Rad51-mediated homologous recombination

(supported by grant Ha1374/4-3 from the Deutsche Forschungsgemeinschaft)

DNA double-strand breaks (DSBs), which may occur spontaneously or arise as a direct result of ionizing radiation or from exposure to DNA-damaging agents, are potentially lethal for the cell. Recombinational repair of DSBs is an essential process for genome integrity and propagation, that has been evolutionarily conserved from bacteria to man. In Escherichia coli, the vital steps of DNA recombination, homologous pairing and DNA strand exchange, are catalyzed by the RecA protein. Eukaryotic cells repair DSBs either by direct non-homologous end-joining of the broken ends or by homologous recombination. Homologous recombination also plays a fundamental role in the generation of genetic diversity during meiosis. Similar to RecA, both yeast and mammalian Rad51 proteins form nucleoprotein filaments on single-stranded (ss) DNA, mediating homologous pairing and strand-exchange reactions between ssDNA and homologous double-stranded DNA. In mammalian cells, non-homologous end-joining may be the primary pathway of DSB repair in G1 and early S phases, while homologous recombination may play a more dominant role in late S and G2 phases.

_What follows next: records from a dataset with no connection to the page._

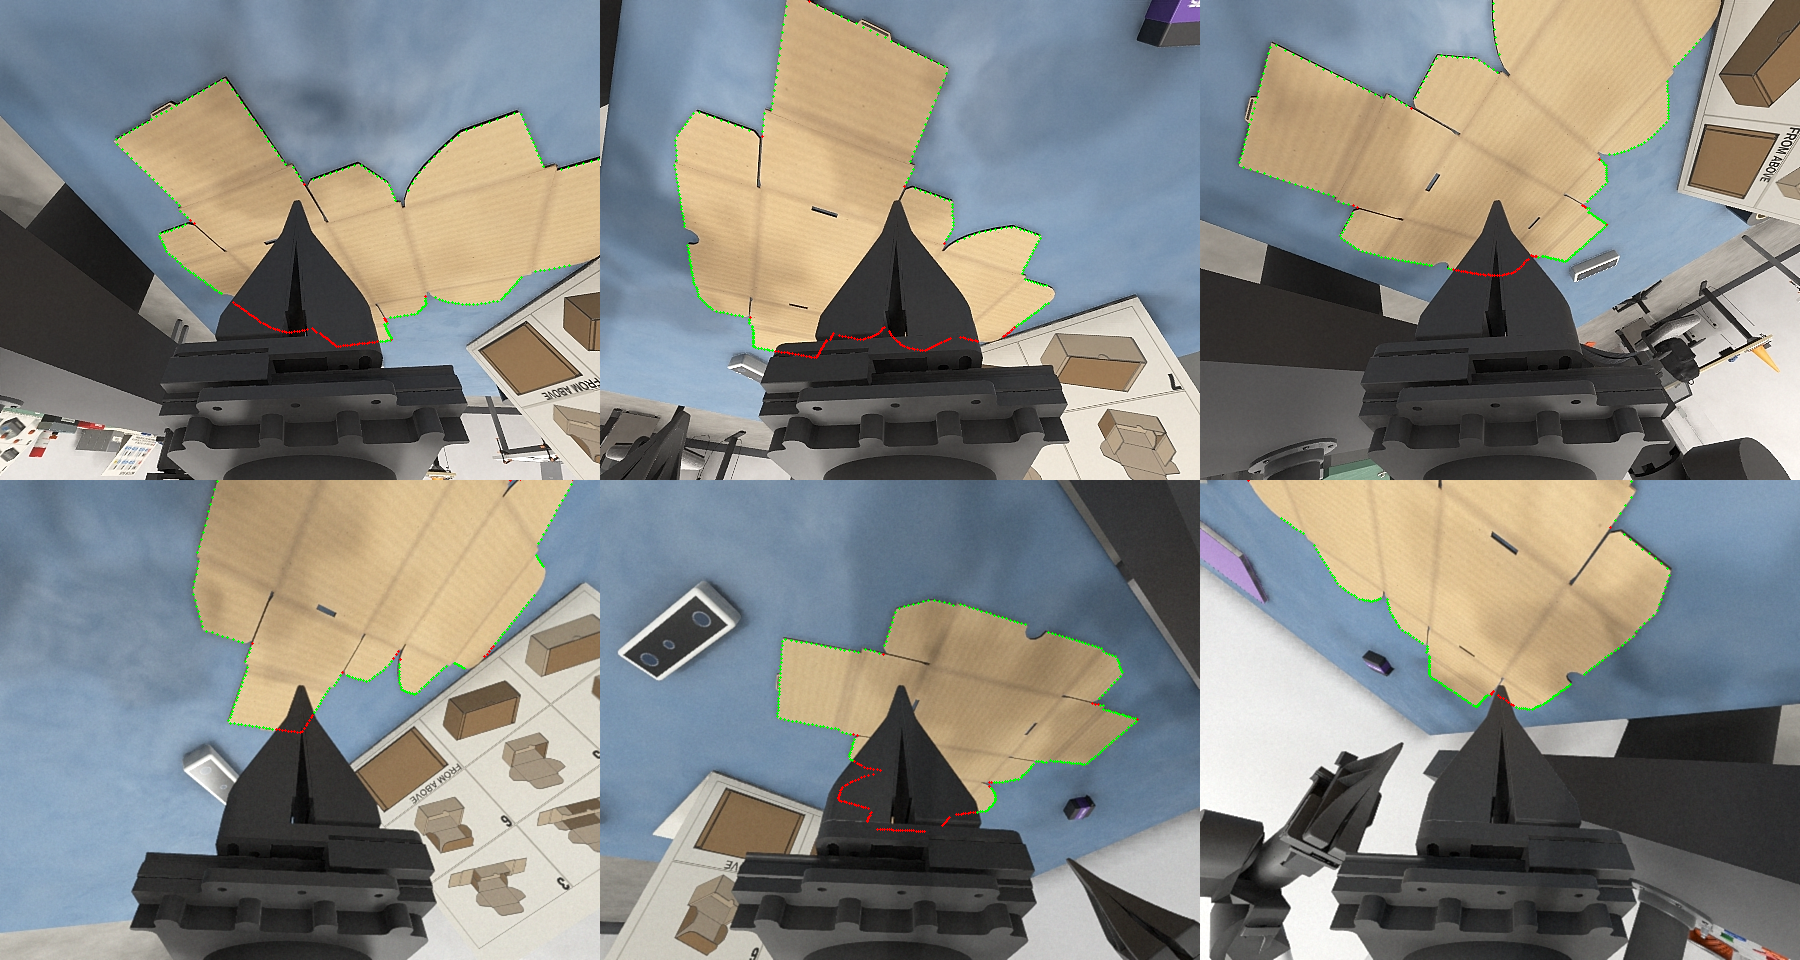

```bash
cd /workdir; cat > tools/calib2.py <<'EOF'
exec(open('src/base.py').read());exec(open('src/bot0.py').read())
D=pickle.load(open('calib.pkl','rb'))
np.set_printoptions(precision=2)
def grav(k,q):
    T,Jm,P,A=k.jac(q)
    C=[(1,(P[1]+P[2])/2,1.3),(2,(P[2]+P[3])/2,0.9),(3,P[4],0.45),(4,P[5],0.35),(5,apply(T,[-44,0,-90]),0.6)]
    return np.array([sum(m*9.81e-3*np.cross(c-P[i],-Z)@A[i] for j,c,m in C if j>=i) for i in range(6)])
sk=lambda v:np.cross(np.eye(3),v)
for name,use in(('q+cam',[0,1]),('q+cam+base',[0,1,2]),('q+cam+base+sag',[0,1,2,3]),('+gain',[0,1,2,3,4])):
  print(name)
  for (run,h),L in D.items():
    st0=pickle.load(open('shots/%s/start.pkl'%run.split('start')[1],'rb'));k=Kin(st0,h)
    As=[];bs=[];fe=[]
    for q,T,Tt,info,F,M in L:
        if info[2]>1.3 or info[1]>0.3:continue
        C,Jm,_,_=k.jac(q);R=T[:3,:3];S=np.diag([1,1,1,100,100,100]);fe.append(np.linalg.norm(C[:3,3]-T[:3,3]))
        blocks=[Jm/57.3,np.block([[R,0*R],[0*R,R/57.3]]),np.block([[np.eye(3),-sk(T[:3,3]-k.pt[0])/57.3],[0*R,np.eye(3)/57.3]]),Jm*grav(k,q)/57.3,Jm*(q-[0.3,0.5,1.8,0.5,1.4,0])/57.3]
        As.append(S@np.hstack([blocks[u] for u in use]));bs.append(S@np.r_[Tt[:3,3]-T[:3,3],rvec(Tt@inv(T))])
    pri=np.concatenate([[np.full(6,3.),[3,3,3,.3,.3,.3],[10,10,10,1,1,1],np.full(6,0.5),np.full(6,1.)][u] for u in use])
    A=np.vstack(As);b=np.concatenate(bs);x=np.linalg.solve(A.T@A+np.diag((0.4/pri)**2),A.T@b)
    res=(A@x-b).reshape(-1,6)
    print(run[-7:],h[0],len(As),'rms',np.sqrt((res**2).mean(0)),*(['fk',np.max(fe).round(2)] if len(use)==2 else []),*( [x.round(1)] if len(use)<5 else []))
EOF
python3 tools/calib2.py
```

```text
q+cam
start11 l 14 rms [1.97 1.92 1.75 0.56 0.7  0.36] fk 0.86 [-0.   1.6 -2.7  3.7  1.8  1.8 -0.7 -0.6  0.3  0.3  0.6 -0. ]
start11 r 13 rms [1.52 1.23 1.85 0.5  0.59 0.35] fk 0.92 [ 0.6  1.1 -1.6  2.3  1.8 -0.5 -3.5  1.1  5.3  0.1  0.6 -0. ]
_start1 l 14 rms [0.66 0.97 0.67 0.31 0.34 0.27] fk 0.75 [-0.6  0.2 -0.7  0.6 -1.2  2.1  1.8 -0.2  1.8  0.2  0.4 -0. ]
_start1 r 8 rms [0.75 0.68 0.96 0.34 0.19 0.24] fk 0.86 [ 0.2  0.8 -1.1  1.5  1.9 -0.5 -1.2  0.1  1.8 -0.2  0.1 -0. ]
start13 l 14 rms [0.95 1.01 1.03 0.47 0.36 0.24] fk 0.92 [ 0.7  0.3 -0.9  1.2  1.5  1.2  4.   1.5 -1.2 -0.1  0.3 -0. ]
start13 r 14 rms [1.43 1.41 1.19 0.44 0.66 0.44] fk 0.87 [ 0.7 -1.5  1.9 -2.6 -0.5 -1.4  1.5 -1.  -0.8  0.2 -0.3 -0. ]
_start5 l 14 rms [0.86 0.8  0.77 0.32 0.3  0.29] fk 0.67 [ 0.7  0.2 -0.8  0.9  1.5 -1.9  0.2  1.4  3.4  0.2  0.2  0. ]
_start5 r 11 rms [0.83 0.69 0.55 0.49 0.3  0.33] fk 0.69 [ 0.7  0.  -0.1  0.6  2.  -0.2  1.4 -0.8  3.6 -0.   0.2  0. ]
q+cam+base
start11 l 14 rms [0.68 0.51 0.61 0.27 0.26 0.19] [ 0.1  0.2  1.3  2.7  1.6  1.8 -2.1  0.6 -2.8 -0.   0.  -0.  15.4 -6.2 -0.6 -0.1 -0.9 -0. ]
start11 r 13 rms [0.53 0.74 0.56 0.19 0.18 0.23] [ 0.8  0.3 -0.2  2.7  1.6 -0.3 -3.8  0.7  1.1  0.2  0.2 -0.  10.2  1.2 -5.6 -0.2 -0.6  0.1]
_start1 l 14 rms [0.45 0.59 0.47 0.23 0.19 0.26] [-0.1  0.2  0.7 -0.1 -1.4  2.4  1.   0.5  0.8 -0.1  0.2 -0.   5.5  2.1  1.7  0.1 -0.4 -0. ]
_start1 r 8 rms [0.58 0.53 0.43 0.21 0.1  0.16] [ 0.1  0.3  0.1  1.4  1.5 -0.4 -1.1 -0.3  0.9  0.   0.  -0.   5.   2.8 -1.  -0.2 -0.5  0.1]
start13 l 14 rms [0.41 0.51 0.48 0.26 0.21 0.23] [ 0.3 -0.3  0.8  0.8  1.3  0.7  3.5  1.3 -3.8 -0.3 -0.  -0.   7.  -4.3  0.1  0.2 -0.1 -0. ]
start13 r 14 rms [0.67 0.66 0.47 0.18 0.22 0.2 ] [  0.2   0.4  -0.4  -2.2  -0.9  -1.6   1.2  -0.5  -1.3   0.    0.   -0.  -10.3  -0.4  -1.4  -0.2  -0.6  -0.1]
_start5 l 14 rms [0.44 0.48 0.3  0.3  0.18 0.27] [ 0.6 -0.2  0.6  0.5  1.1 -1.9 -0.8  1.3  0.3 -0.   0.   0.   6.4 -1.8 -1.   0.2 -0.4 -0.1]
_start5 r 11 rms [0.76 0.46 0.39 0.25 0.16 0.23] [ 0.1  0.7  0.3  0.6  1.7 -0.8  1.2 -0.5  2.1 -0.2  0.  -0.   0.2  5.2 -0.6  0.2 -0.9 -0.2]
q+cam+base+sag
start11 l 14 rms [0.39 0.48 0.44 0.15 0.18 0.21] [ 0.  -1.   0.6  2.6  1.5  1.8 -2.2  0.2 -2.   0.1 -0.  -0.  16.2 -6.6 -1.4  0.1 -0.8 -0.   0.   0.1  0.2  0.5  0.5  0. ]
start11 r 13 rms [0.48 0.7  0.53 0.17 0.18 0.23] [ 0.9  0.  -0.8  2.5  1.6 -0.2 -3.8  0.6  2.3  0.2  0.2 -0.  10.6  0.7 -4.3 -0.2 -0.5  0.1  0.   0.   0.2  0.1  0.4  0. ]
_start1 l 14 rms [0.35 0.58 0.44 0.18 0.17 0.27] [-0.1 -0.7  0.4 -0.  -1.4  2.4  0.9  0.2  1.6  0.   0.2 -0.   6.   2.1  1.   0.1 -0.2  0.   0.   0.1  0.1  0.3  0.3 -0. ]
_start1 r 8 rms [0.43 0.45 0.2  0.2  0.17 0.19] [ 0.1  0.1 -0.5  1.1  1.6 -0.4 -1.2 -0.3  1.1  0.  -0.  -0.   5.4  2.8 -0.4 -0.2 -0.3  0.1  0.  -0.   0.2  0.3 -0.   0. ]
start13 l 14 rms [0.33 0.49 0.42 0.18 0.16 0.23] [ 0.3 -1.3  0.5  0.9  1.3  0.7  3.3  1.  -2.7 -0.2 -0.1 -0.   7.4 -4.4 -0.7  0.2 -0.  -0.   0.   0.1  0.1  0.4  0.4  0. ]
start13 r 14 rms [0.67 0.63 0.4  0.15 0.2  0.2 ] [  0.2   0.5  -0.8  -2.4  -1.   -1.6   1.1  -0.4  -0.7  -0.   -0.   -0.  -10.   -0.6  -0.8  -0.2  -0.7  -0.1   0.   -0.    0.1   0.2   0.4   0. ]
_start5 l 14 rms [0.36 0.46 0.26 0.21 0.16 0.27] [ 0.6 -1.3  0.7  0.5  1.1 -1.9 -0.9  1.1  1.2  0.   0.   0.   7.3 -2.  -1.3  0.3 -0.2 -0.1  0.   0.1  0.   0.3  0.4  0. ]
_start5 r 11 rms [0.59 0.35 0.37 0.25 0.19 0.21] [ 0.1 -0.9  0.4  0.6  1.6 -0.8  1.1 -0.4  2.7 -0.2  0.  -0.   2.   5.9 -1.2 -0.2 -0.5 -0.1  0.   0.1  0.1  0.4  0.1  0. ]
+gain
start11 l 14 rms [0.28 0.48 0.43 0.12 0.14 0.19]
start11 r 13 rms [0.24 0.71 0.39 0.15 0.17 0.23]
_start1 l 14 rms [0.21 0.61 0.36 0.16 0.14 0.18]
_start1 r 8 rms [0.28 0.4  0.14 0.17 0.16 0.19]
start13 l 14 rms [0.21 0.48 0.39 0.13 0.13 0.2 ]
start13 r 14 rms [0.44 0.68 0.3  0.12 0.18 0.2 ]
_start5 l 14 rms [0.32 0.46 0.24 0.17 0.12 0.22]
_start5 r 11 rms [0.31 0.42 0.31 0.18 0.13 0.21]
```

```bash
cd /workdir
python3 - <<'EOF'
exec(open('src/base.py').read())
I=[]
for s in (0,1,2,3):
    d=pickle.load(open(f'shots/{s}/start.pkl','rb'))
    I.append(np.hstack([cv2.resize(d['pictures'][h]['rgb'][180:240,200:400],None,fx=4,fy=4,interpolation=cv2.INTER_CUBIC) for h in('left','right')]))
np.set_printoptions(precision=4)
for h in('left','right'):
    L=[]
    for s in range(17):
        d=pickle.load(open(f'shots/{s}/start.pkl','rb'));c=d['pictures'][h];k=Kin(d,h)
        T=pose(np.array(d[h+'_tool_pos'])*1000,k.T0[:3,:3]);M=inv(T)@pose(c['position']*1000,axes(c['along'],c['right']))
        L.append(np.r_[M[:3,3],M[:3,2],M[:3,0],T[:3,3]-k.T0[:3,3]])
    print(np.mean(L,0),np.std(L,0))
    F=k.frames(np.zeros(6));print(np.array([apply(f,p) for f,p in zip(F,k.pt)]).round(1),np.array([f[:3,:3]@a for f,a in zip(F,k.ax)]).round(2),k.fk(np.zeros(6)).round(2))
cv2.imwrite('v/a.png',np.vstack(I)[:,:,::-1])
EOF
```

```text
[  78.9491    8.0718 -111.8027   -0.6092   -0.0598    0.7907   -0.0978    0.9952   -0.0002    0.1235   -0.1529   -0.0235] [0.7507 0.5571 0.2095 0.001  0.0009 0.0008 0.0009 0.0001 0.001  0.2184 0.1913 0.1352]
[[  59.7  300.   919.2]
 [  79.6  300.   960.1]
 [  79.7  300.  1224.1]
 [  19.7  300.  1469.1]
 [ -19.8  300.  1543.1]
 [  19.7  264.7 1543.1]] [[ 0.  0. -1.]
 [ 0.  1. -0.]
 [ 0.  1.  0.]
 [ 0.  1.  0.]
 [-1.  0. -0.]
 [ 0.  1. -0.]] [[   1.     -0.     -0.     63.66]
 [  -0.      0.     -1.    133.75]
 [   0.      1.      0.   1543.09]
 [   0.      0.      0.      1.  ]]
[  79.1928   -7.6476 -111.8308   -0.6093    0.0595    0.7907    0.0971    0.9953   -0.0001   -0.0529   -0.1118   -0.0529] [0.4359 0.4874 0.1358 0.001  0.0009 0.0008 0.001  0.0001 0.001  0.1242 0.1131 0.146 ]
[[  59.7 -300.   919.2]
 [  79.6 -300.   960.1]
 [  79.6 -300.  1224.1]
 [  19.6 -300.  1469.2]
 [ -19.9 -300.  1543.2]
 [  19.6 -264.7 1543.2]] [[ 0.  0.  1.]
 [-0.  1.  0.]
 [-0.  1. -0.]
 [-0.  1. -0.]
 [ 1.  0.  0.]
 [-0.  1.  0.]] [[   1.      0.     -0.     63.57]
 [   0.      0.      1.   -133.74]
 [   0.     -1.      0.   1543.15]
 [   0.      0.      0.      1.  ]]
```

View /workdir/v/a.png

In cultured normal human cells, the HsRad51 protein is detected with immuno-fluorescent antibodies in multiple discrete foci in the nucleoplasm of a low number of cells. After DNA damage, the percentage of cells with focally concentrated Rad51 protein increases in a time- and dose-dependent manner. Rad51-foci positive cells are arrested during the cell cycle and undergo unscheduled DNA-repair synthesis (Haaf et al. 1995, 1999). Nuclear foci are formed at sites of DNA-damage induced ssDNA (Raderschall et al. 1999) and contain the ssDNA-binding replication protein A (Golub et al. 1998), which facilitates homologous pairing and DNA-strand exchange. The ssDNA-Rad51-RPA foci represent a repairosome-type assembly for recombinational DNA repair and identify a subset of cells that have entered the homologous recombination pathway. The abundance of Rad51 foci after induction of DNA damage by various agents is consistent with the view that homologous recombination plays an essential role in DSB repair in mammalian cells.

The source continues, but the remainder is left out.